E se si ripercorre anche di corsa la lista dei suoi 19 lungometraggi, constateremo che per lui è stato (quasi) sempre così, dal primo all’ultimo (splendido, indignato e sottovalutato) Torneranno i prati, passando per i suoi titoli più significativi: Un certo giorno (1969, in cui riflette criticamente anche sulle sue esperienze di pubblicitario), I recuperanti (1969), La circostanza (1974), L’albero degli zoccoli (1978, Palma d’oro a Cannes), Canmminacammina (1982), Lunga vita alla signora (1987, Leone d’Argento a Venezia), Il mestiere delle armi (2001, 9 David di Donatello), Centochiodi (2007, con un reinventato Raz Degan). Anzi, dove forse il fascino/potere quasi magico/metafisico del suo sguardo introspettivo ha perso vividezza è piuttosto nei film dove ha provato a utilizzare grandi attori, magari estrapolandoli da ambiti e certezze date dal mestiere. Rod Steiger in E venne un uomo (1965, che peraltro probabilmente bisognerebbe ora rivalutare date le sue caratteristiche quasi di paradocumentario saggistico ante-litteram), Rutger Hauer in La leggenda del santo bevitore (1988, pur Leone d’oro a Venezia e un altro alla carriera lo avrebbe ricevuto nel 2008), Paolo Villaggio in La leggenda del bosco vecchio (1993), Bud Spencer in Cantando dietro i paraventi (2003), Michel Londsdale (con Hauer e Alessandro Haber) nel pur radicalmente polemico Il villaggio di cartone (2011).

L'albero degli zoccoli
L’albero degli zoccoli

Tra l’altro un tipo di cinema, quello di Ermanno Olmi, che è nato non privo di umorismo e osservazioni argute (vedi magari i particolari sulle scene delle feste e dei balli popolari che popolano i suoi film), ma che poi con l’avanzare della maturità, soprattutto con la cesura lavorativa causata dalla malattia, abbandonerà a favore di un’ottica quasi da favola, se non dell’apologo, a partire da Lunga vita alla Signora.

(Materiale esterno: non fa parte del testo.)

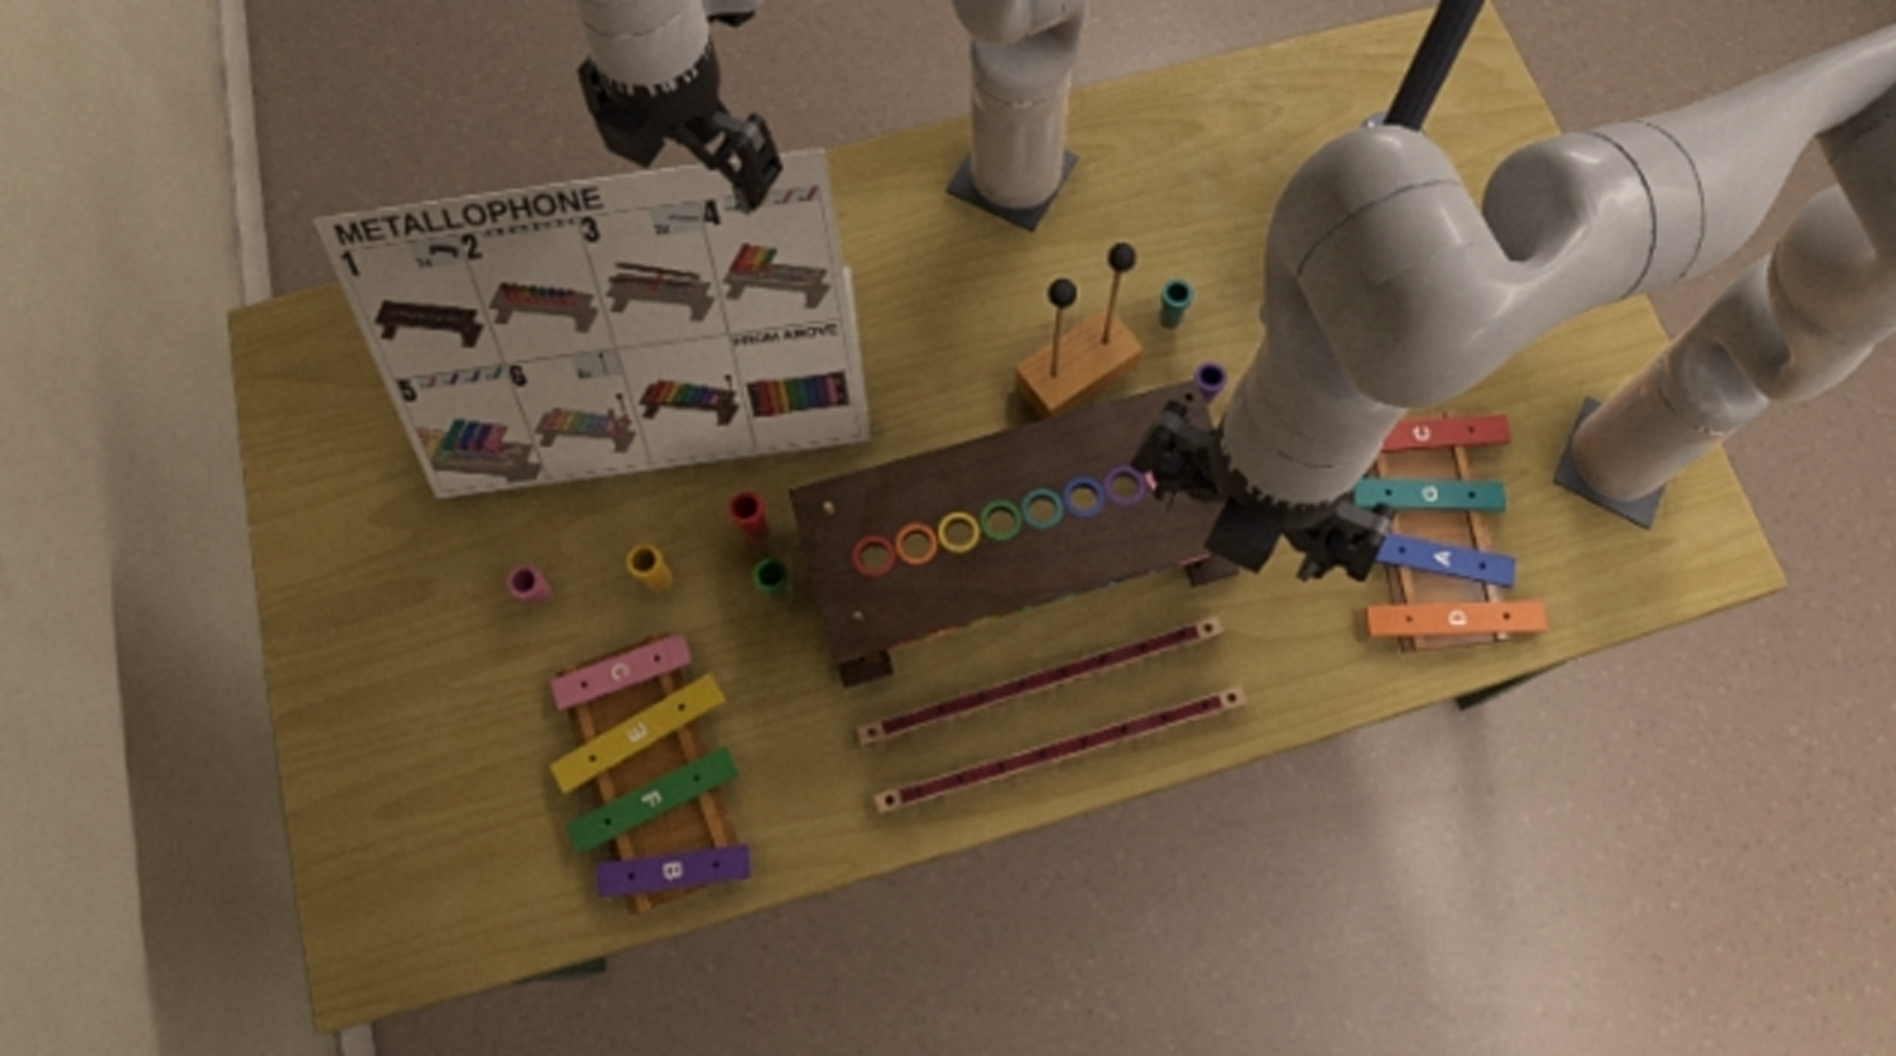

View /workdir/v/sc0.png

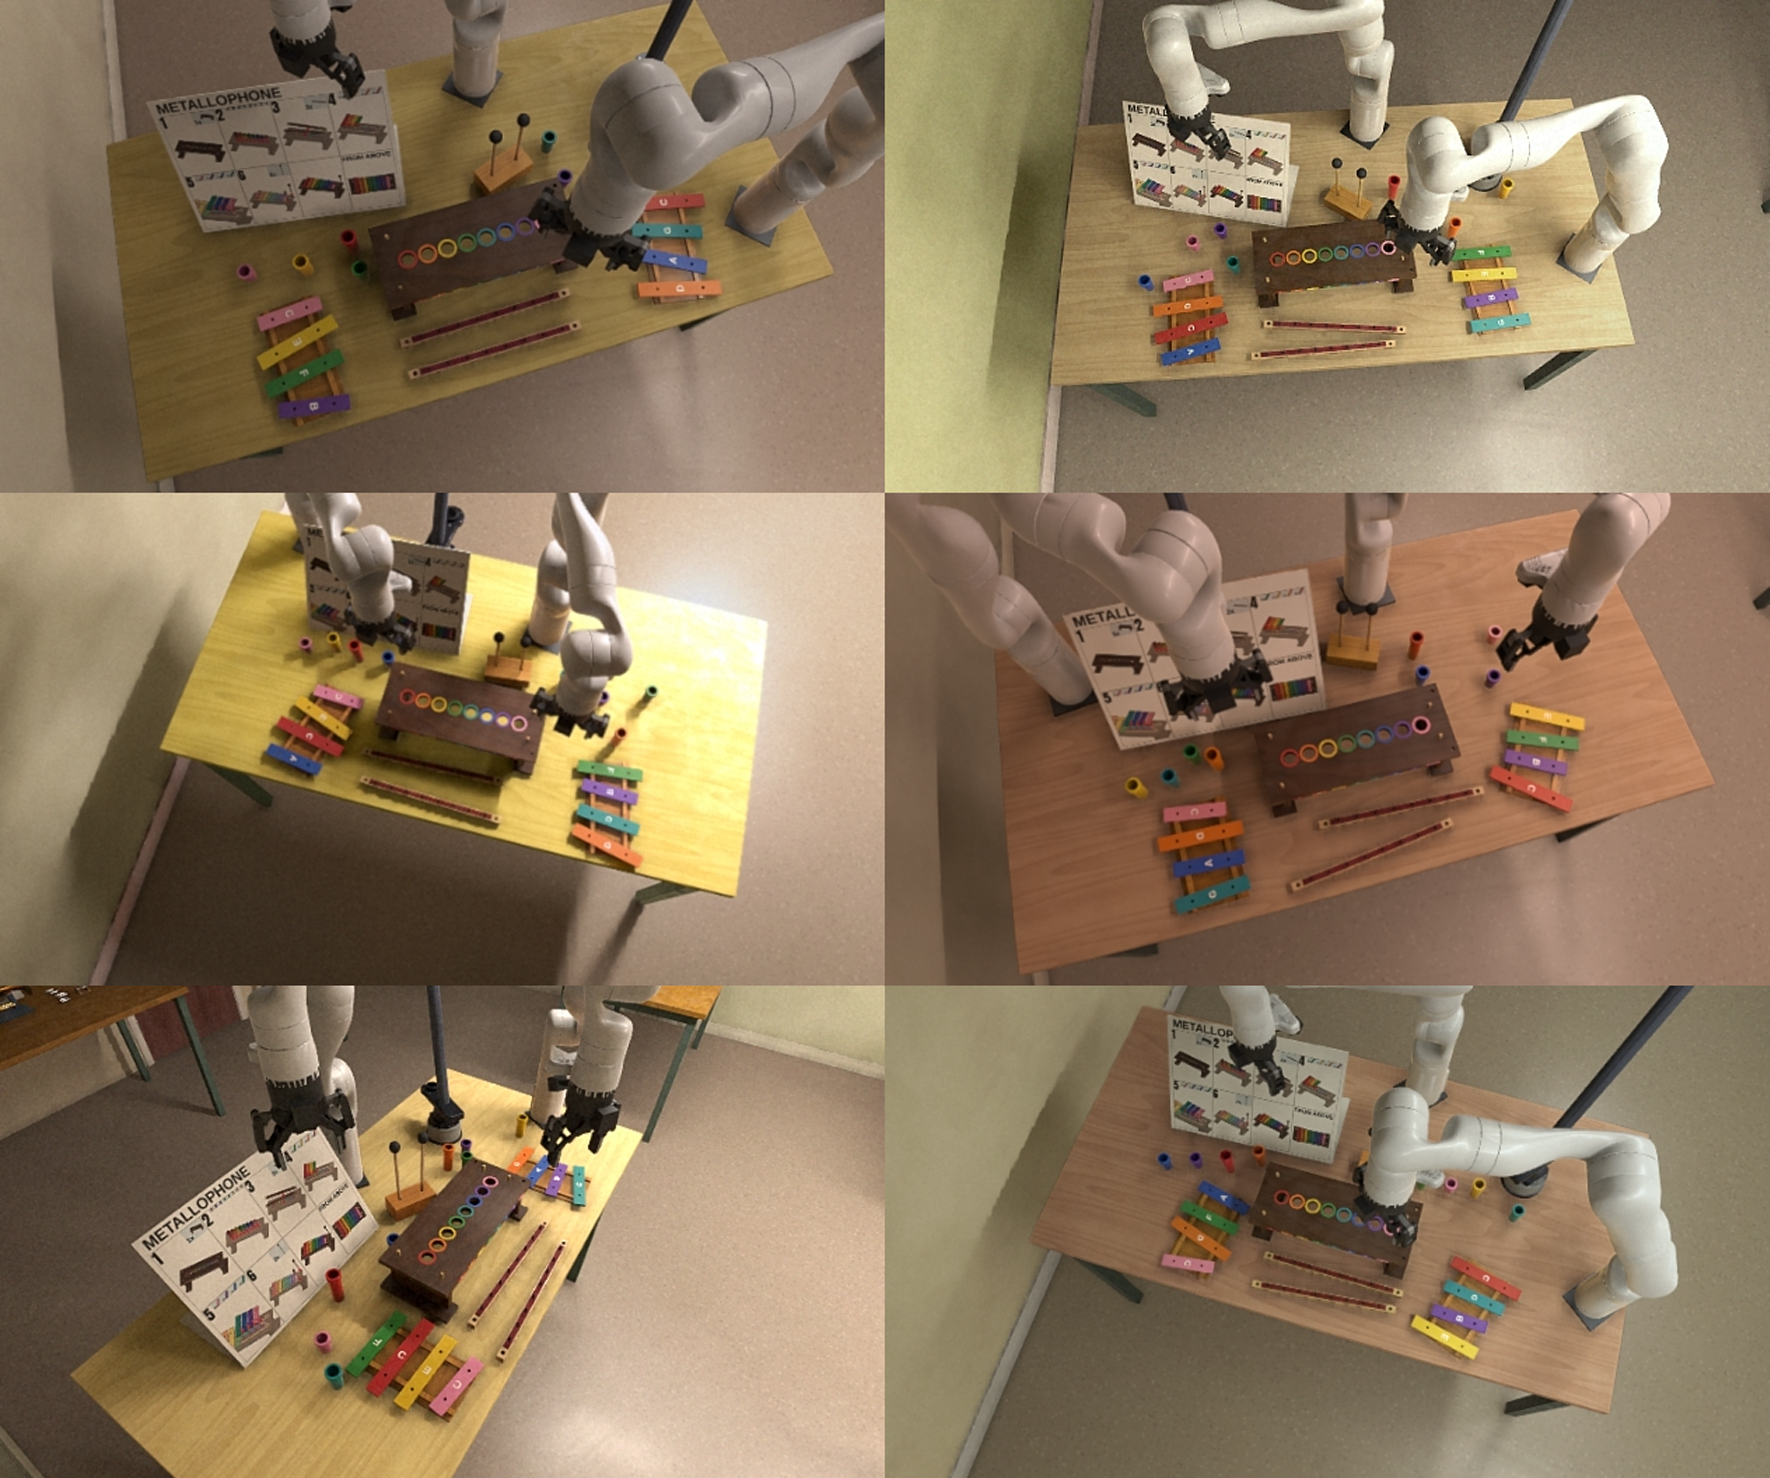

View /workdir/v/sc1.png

Potremmo ancora dilungarci sui suoi fertili rapporti con la televisione (quasi sempre con la Rai), il teatro, la letteratura (ha scritto il romanzo semi-autobiografico Ragazzo della Bovisa), le sue recenti battaglie per il ritorno alla terra, al cibo naturalmente coltivato, ma preferiamo prendere congedo da questo Gran Lombardo, credente ma mai con la Chiesa trionfante (“Sono soltanto un aspirante cristiano e penso che la migliore ideologia consista nel non essere schiavi dell’ideologia”), ricordando il pudore avvolto di cortesia del suo porsi, proprio come il suo cinema che ha coltivato quasi in tutte le specializzazioni (produttore, direttore della fotografia, montatore, scenografo, ovviamente sceneggiatore). Anzi, meglio, con le sue stesse parole: Io all’orgia e alla gestualità preferisco l’intensità dei gesti. La nostra vera intensità non la dimostriamo nella quantità ma nella qualità dei gesti, nella qualità di una parola, nella qualità di un’intenzione”.